What CRM is
Customer Relationship Management. A business discipline designed to identify, attract, and retain a company's most valuable customers. It describes improved and increased communication between a company and its customers. First espoused in the 1960's by management gurus Peter Drucker and Theodore Levitt, CRM is intended to provide a unified, company-wide view of the customer and to cultivate high-quality relationships that increase loyalty and profits. Basically, the idea is not to let an interaction with a customer escape a firm's centralized database. The focus is on learning more about customers and using that knowledge to refine every interaction with them. Effective CRM requires an integrated sales, marketing, and service strategy, supported by CRM software that provides profiles and histories of each interaction the company has with each customer. When managers cull this data, it helps them evaluate their progress. A comprehensive CRM strategy can anticipate needs; tailor messages, products, and services; create value; anticipate problems; and improve the customer's overall experience in dealing with the company. Welcome to 21st century business.
The meaning of B2E (Business-to-Employee)
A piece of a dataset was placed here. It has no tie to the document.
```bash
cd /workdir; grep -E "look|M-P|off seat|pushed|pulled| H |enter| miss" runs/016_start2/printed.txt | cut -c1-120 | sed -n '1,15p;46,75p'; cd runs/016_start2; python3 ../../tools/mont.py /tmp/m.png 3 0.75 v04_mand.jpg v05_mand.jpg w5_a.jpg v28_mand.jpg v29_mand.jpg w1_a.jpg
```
An acronym for a portal that serves as a centralized starting point for everyone within a company or organization. B2E uses the Web to centralize a wide range of applications, services, content, and tools, and it allows employees to personalize these offerings in ways that make sense to them. Unlike an intranet, which is usually based on a top-down view of what's happening in the organization, a B2E interface can be customized by the employees, based on the services they use. That way, it can become the primary vehicle by which people do their work. Corporations may develop their own B2Es or may rely on one of the many B2E portal developers.